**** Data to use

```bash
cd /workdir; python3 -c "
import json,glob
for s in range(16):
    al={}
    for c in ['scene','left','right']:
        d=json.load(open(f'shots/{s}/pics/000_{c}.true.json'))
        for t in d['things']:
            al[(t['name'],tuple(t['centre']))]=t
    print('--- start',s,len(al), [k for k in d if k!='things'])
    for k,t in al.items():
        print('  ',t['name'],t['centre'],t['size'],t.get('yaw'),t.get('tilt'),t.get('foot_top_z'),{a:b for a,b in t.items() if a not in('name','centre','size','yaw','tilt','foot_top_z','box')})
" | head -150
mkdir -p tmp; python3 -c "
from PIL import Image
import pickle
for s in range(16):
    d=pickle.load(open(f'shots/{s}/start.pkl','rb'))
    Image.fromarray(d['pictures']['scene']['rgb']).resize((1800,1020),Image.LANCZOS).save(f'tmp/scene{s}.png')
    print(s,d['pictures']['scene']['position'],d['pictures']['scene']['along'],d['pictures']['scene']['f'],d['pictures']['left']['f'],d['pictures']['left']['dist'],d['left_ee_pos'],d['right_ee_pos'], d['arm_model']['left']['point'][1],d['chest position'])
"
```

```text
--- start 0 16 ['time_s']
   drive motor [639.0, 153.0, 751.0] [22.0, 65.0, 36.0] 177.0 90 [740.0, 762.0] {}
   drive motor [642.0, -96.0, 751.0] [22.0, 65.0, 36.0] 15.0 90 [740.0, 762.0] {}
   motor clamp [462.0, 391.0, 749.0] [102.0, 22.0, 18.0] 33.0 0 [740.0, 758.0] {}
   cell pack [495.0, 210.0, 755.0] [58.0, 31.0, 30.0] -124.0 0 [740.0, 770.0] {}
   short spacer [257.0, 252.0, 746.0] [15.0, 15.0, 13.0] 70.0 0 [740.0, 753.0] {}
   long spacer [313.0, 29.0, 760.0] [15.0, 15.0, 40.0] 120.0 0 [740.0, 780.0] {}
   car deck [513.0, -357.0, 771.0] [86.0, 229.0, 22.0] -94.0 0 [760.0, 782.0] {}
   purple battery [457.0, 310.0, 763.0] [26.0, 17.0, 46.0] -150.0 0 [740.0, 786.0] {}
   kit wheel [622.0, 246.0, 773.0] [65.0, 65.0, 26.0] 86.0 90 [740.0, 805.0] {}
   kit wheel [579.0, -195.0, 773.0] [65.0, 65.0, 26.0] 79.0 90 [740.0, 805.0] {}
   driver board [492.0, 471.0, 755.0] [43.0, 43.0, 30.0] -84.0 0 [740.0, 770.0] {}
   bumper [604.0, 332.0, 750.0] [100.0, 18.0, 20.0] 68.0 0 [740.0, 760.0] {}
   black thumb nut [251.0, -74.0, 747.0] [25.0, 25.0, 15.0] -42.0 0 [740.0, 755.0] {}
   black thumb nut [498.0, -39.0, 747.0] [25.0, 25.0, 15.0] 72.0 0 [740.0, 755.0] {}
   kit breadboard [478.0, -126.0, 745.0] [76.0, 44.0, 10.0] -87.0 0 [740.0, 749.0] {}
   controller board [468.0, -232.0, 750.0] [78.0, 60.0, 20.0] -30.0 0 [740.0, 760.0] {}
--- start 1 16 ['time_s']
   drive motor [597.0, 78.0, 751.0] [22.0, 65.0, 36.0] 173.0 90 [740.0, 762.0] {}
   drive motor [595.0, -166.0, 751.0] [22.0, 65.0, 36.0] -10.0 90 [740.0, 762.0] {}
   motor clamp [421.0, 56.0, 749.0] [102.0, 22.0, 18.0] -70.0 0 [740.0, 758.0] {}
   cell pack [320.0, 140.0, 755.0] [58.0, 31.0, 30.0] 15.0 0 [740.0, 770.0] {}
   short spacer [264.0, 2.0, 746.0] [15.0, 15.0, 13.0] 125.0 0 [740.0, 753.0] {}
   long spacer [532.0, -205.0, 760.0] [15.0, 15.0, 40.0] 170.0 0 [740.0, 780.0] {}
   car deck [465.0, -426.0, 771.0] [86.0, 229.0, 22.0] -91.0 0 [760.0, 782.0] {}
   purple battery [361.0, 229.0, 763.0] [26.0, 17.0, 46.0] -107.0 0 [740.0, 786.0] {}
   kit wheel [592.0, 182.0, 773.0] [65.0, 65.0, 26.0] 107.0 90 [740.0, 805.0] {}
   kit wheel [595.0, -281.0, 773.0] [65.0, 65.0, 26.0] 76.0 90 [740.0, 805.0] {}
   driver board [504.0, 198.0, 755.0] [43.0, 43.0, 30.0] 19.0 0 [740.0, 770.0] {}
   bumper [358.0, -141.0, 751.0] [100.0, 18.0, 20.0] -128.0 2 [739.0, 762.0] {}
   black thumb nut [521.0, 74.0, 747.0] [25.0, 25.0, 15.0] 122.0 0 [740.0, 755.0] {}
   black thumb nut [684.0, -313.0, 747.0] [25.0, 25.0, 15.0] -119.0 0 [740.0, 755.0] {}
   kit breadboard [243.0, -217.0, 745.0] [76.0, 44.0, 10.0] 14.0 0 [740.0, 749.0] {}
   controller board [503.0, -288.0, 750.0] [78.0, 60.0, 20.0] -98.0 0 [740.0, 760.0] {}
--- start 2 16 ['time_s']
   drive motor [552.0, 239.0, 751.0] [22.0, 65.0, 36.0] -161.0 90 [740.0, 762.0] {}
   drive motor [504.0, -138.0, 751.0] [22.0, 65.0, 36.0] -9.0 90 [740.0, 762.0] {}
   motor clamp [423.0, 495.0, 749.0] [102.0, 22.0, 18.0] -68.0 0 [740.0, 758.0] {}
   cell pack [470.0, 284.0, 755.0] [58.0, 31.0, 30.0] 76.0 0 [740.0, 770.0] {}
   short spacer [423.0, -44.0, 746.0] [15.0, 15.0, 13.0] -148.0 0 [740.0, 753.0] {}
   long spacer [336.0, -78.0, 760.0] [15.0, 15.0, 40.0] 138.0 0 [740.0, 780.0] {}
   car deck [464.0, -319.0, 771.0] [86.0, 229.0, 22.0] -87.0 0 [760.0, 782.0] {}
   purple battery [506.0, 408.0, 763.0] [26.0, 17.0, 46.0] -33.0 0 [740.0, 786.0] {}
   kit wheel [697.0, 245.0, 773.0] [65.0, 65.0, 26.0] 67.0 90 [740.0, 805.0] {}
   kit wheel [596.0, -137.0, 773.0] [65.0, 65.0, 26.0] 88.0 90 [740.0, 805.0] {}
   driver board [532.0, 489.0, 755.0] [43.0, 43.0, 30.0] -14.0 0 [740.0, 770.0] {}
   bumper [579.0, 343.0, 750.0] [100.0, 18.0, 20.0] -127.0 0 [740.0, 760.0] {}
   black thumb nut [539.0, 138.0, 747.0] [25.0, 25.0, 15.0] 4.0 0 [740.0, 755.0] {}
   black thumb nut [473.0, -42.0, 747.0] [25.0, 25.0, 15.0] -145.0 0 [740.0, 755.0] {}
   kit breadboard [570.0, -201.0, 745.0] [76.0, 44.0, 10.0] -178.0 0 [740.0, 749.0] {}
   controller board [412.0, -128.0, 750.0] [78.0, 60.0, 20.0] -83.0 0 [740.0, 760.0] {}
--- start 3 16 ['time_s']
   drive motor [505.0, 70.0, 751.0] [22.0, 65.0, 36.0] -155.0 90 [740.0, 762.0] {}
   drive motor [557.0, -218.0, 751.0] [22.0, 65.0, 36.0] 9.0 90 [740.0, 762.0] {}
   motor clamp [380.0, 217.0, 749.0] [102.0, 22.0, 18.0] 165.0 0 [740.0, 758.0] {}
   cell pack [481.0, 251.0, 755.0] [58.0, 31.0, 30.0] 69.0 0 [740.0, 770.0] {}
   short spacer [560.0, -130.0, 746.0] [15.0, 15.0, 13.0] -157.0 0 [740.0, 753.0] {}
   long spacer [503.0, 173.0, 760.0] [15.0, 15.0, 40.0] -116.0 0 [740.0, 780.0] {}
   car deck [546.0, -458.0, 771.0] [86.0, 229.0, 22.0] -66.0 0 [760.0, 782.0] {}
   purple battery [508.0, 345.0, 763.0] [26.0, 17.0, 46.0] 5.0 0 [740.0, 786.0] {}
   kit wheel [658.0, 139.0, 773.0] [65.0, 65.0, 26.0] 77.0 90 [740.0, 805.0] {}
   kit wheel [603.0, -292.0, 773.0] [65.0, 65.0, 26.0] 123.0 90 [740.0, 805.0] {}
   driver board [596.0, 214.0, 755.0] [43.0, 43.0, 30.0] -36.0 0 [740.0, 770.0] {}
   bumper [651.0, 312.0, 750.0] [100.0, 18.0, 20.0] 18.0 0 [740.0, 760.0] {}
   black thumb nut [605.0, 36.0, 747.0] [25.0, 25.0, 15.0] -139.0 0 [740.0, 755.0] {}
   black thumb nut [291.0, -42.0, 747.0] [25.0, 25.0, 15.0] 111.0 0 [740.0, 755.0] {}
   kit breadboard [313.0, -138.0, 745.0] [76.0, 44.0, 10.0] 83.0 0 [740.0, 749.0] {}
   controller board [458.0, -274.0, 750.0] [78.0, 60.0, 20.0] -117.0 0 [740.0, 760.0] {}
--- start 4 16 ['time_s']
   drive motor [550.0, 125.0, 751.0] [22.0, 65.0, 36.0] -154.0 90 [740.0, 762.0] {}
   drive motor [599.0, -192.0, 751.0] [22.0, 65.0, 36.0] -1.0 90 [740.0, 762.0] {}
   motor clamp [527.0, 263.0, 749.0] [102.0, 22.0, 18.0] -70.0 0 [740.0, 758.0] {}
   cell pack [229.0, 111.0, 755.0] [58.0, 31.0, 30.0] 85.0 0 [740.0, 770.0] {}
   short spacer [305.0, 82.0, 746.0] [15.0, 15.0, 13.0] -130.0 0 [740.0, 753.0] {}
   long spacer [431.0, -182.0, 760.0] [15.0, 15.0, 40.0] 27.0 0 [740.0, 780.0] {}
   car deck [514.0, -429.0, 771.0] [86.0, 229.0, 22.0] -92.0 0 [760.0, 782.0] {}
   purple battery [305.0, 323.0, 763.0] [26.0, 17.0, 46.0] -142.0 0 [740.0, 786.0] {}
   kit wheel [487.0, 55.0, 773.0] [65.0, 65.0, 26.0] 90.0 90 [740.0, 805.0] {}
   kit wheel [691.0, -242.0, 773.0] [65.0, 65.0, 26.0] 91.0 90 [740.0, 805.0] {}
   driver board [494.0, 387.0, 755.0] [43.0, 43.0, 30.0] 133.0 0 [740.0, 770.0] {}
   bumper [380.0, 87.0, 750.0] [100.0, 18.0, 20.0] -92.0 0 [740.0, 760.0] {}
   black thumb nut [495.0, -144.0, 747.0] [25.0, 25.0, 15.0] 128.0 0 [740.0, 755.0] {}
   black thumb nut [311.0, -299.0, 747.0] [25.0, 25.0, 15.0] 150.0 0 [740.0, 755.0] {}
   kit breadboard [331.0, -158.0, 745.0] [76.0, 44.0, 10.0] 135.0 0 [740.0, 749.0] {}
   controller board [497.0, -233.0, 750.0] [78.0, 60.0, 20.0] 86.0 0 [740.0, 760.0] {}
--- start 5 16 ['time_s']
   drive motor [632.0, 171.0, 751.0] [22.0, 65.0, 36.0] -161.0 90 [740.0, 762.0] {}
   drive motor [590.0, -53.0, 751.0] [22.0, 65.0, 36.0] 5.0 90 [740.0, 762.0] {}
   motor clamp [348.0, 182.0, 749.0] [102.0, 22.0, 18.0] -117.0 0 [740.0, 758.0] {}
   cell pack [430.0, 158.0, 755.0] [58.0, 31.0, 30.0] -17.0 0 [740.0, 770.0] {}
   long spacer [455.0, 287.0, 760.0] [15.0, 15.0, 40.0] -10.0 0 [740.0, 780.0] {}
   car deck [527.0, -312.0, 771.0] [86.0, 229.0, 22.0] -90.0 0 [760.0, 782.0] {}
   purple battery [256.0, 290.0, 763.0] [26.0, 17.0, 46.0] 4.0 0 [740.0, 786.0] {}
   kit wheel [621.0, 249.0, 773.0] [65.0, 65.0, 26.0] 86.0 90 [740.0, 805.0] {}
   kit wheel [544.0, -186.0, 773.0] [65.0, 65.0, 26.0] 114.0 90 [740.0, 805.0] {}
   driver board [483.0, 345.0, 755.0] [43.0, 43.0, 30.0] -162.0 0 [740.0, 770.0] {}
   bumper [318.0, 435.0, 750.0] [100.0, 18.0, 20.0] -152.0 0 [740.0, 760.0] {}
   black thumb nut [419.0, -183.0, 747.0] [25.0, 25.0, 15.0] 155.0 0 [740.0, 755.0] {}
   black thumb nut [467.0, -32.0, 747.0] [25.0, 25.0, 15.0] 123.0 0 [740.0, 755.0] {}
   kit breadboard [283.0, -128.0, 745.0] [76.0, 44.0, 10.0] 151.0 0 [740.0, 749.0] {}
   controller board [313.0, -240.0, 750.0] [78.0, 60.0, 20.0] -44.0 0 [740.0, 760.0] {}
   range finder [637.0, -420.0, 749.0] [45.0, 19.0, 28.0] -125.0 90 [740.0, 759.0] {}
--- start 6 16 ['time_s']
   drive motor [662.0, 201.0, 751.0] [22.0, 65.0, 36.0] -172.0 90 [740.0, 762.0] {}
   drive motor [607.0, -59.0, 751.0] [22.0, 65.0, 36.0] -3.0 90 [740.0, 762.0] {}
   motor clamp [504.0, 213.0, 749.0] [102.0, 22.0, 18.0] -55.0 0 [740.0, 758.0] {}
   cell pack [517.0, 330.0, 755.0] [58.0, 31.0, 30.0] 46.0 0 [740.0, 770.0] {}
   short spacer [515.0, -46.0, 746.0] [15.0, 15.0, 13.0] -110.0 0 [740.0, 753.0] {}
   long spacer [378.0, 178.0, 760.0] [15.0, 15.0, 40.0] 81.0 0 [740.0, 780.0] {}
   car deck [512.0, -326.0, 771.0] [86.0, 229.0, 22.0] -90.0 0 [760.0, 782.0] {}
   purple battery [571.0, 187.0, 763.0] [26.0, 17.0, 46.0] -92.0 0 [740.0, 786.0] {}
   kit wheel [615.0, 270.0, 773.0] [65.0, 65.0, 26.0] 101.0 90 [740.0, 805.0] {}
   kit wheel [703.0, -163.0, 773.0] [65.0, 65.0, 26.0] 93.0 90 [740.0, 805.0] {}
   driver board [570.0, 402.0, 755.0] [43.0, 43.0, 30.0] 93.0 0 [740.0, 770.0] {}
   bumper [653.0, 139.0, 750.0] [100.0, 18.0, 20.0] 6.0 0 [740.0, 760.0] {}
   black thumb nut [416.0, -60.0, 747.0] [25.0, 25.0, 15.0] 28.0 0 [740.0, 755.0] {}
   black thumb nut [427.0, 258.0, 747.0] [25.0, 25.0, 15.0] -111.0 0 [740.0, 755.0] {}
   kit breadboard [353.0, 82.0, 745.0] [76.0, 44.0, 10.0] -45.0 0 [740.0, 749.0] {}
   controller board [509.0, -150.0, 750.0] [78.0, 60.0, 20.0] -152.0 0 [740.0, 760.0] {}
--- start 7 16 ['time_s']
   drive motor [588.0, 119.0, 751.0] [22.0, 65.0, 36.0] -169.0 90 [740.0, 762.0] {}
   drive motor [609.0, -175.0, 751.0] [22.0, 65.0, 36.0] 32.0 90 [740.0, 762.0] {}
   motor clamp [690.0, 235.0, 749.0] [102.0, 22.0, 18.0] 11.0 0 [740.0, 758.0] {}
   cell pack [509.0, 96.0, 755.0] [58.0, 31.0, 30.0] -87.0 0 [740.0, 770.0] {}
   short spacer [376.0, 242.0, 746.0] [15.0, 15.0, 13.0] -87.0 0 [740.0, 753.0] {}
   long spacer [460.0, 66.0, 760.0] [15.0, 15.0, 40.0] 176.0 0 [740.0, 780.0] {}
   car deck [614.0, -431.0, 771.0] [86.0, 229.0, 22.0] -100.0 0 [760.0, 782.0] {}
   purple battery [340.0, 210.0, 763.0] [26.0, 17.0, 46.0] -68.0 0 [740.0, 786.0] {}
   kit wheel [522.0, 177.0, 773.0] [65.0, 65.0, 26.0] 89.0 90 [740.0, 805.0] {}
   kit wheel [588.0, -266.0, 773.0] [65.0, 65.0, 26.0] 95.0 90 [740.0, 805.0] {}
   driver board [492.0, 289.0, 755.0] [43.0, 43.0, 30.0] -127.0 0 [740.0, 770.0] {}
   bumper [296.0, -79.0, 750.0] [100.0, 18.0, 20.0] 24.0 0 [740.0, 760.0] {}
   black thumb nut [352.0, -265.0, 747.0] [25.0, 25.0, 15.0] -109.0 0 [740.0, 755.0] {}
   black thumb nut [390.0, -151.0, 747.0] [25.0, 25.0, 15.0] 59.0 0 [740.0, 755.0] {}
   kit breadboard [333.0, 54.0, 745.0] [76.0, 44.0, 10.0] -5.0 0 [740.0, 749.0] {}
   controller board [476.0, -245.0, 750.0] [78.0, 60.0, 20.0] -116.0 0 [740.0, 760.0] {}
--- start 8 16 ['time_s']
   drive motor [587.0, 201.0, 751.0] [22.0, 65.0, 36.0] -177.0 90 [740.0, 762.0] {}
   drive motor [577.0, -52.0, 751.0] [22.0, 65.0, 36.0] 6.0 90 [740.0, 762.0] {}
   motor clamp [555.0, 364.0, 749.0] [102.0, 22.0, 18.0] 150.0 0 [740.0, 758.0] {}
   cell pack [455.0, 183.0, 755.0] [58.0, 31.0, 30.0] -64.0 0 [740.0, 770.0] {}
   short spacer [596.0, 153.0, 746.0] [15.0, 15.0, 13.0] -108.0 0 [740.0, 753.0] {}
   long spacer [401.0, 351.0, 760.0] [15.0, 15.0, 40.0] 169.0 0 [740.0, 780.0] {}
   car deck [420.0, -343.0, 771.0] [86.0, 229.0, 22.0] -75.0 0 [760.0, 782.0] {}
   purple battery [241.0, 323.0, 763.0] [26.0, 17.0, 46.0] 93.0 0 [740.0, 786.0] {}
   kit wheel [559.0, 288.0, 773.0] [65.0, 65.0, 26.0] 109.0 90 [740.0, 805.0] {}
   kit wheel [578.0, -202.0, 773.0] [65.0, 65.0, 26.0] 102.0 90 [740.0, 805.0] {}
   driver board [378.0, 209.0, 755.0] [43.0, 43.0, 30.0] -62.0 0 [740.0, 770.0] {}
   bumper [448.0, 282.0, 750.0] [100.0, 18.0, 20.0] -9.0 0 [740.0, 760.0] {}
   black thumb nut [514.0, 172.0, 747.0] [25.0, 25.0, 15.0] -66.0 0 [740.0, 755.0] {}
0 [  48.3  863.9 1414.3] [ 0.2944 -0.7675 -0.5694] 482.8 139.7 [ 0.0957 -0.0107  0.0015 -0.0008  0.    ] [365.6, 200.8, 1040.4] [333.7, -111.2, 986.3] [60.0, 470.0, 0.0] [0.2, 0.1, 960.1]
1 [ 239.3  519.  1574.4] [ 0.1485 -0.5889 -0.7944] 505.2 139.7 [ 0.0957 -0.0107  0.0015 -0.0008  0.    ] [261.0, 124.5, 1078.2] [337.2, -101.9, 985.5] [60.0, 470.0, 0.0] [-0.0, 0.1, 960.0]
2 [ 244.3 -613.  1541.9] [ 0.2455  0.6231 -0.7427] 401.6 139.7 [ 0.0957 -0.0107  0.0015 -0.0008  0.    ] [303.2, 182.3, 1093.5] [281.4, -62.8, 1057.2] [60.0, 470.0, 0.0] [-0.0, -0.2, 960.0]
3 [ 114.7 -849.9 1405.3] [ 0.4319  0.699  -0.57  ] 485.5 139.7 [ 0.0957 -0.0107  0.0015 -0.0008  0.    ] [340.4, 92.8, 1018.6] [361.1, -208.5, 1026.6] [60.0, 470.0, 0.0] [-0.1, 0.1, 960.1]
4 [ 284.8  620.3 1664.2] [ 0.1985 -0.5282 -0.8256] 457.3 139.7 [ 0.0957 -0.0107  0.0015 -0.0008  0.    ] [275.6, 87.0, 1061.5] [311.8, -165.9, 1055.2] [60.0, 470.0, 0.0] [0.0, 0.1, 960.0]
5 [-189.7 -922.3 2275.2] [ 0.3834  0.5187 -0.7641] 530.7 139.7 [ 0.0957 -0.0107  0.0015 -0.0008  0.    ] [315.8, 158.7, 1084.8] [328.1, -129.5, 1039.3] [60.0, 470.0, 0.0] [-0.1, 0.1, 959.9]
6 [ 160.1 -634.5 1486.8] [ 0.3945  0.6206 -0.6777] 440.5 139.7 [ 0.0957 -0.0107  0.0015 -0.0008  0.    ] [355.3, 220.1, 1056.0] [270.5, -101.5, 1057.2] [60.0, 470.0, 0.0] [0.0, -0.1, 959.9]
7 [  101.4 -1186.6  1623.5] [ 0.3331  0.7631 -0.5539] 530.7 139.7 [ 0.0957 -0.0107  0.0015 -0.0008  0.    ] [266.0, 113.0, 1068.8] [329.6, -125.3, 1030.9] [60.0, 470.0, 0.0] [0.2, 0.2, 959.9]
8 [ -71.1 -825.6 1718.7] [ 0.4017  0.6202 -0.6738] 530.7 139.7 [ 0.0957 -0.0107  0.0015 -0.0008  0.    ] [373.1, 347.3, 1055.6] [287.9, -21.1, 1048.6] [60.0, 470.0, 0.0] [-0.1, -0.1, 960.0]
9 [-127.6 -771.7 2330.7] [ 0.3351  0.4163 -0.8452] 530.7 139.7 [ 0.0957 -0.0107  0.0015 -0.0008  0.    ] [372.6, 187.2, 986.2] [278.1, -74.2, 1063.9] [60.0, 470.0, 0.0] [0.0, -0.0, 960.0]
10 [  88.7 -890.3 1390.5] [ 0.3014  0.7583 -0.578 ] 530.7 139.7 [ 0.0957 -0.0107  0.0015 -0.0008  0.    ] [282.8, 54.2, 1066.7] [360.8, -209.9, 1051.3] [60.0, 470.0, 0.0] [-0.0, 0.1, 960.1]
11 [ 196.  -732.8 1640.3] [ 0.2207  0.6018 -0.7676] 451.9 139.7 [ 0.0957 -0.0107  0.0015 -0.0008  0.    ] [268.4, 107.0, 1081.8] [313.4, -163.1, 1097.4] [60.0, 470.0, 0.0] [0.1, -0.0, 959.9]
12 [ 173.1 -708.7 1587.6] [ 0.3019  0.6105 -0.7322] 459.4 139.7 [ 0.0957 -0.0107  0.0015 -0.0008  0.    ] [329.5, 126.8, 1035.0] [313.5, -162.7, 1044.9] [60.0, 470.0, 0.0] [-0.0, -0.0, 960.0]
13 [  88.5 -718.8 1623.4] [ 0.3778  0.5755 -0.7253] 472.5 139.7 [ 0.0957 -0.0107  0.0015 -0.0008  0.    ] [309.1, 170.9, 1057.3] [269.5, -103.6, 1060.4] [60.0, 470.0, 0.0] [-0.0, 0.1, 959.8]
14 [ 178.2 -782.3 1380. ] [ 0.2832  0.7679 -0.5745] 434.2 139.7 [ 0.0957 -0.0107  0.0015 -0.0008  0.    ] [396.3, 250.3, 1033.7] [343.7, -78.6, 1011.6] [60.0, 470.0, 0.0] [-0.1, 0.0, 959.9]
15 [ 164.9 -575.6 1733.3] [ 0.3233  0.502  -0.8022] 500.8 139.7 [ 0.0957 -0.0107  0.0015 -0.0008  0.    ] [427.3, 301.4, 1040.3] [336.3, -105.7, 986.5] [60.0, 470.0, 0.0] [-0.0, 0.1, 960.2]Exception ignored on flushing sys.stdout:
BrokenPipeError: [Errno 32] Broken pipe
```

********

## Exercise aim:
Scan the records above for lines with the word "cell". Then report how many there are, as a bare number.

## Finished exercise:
9